"Over time, General Assembly became less of a consumer facing business and transitioned into one that was serving primarily business clients — which means access to Adecco Group’s over 100,000 businesses is a big boon to the company’s continued expansion plans."
I thought this was interesting. Anyone know more about the services General Assembly was offering to businesses? I guess there is more money and less risk associated with this market. Going after the public / the bootcamp model means you run into accreditation laws surrounding educational institutions and you have to do more work (e.g. tracking placement rates).
I know Booz Allen Hamilton launched a company-wide initiative with General Assembly for a data science course [1]. From my limited understanding of the content, I believe it is aimed at providing a very rudimentary introduction to the field for the more businessy/consultant types. And to demonstrate that BAH is "data-driven".
I support this - it's money that's not going to the military. Every government contract signed, every middle manager given a raise, signifies, in a final sense, a theft from those who would bomb and are not armed, those who would kill and have no weapons.
One thing they do is serve as a recruiting agency as well. I was an instructor there for awhile and that was part of the business. But that was back in circa 2012 and I wasn’t exposed much to their actual sales/b2b efforts.

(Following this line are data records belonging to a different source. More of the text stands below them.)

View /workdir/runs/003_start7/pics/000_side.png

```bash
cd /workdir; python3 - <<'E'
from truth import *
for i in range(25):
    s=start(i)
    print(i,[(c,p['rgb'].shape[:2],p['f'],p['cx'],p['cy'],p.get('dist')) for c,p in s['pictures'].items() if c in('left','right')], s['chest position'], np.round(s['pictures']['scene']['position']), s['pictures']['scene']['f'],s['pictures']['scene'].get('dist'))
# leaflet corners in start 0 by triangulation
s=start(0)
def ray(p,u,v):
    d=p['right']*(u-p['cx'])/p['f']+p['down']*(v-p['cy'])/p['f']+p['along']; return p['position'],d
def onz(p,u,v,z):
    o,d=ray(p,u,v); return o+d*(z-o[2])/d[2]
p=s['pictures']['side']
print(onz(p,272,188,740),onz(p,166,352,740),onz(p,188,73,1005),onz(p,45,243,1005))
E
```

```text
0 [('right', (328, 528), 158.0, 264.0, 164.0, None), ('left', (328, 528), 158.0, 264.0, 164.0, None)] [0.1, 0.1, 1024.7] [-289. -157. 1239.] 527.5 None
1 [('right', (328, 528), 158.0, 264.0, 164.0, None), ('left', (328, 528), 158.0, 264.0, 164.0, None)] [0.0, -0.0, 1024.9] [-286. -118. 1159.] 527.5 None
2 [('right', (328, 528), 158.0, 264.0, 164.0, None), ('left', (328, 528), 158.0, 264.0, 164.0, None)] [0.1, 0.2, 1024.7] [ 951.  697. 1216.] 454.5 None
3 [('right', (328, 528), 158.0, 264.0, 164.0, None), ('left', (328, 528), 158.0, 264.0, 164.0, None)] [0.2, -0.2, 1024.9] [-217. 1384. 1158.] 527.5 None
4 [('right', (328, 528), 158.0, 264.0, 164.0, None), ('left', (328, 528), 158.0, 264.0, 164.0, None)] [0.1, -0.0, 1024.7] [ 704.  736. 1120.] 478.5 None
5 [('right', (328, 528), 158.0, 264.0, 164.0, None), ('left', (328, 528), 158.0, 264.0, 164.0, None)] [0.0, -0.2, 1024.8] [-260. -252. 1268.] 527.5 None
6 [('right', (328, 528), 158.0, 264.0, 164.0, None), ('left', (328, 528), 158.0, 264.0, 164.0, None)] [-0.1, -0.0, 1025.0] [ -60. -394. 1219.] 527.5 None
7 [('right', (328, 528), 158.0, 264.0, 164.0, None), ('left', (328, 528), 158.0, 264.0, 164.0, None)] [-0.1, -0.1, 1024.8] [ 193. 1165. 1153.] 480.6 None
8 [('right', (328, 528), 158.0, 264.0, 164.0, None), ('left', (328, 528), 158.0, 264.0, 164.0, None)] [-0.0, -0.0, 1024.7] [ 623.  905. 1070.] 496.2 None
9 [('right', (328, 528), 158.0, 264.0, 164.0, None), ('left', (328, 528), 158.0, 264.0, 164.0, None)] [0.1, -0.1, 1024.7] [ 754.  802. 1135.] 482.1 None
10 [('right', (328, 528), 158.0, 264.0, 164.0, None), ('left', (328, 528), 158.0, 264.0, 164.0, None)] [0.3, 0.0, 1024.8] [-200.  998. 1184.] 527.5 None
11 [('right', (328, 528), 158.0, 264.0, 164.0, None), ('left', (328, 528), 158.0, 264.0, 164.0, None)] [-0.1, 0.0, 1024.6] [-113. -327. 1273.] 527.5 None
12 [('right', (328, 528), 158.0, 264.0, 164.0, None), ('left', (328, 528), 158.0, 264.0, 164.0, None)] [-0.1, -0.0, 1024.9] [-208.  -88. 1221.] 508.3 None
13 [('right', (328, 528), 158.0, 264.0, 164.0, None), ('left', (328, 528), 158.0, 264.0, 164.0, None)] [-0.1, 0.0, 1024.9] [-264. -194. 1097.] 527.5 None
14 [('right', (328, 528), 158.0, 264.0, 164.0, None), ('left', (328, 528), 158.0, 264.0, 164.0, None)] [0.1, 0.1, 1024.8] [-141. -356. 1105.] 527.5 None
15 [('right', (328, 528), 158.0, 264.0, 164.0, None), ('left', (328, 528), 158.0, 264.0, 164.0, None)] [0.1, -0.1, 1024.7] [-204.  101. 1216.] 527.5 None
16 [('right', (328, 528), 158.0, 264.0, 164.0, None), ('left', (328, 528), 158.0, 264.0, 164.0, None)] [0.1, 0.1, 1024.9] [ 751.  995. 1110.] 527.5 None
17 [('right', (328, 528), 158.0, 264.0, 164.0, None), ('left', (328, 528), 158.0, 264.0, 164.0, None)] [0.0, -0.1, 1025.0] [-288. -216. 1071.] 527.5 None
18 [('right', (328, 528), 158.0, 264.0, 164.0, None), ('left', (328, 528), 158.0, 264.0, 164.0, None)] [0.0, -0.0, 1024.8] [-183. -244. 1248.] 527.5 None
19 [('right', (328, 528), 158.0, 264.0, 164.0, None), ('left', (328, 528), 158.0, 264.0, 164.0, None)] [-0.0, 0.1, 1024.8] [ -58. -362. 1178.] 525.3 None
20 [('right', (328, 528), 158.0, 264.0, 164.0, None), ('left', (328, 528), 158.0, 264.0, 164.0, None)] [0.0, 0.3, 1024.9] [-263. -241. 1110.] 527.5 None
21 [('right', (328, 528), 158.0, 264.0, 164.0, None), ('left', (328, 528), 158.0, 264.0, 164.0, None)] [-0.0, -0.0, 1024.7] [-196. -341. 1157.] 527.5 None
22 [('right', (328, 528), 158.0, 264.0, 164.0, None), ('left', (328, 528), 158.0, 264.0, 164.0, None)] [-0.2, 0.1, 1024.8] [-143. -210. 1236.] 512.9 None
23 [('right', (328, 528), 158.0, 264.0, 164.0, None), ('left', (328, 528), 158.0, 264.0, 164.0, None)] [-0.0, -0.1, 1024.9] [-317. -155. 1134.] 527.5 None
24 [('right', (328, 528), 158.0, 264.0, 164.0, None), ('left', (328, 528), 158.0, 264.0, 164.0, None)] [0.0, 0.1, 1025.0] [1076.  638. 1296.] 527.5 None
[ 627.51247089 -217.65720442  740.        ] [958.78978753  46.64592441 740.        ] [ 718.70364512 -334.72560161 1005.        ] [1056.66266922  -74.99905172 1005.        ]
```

GA is a great org — they also did a lot of (job training) work with returning military vets as well. GA has gotten a lot of people into the tech world. Their courses aren’t all-encompassing, but their web dev courses are good enough to get junior devs off to a good start. I wish I had them when I got started! Their current Project Management courses look pretty solid as well. Highly recommended (but I have an admitted bias of course.)
I worked for a company that was running a pilot with them for a few years to train internal candidates who wanted to go into Software Engineering, almost as a way to
1) outsource employee development
2) satisfy the need to hire lots of devs faster than recruiting could hire them
3) bring down the cost of hiring devs overall.
I left before seeing the results of the pilot, but I remember folks saying that it definitely opened up doors to those looking to switch careers, but that it's a slow process: it takes a lot of time and practice to get to even an entry level engineering position, especially when it's a part-time course.
Overall I like the idea of democratizing education and lowering the barrier people who want to get into the industry; plus, it definitely seems like a solution to the supply/demand problem for devs for companies, so I expect the trend of bootcamp/business partnerships to continue.
Never underestimate that people just take the classes there and expense them. I signed up for GA in order to evaluate multiple classes on Design Thinking - not because I needed to learn that material from a class, but because I needed to prove I had taken a class to be eligible for an internal certificate within my company that qualified me to work on a certain kind of project. I ended up taking a different class (from codecademy), but GA was attractive because it was relatively inexpensive and the classes seemed to be pretty short, which would have helped.
My codecademy course in data analysis seems to be a lot more work, but also a lot more useful.
I am a cofounder at Hack Reactor. B2B is our fastest-growing business unit, and this is true for most bootcamps that do B2B. Mostly this is corp training that happens onsite. For example, Company X has 3000 desktop or Java engineers that need to learn JS/web/data science/whatever. GA (and a few others) also has a suite of non-classroom products, which you might see as closer to Lynda or Udacity.
I taught the web development immersive for a while. They offer private, on-site, tailored WDI cohorts to businesses. They've also built a cybersecurity course for a client, and I'm sure a bunch of other stuff I don't know about.
In New York, at least, it was not accredited but it was...registered, I guess? with the state. I had to get a teachers' license.
It seems super-valuable for something like GA to get pulled into a classic vocational-training style setup. Adecco seems very well suited to place a large number of entry-level programmers, including on the receiving side, to help business structure teams around getting value out of such employees.
I took their product management course as part of our corporate development. I felt that GA did a very good job in highlighting frameworks and methodologies that made me a sufficiently better product manager to justify the investment.
I thought this was interesting. Anyone know more about the services General Assembly was offering to businesses? I guess there is more money and less risk associated with this market. Going after the public / the bootcamp model means you run into accreditation laws surrounding educational institutions and you have to do more work (e.g. tracking placement rates).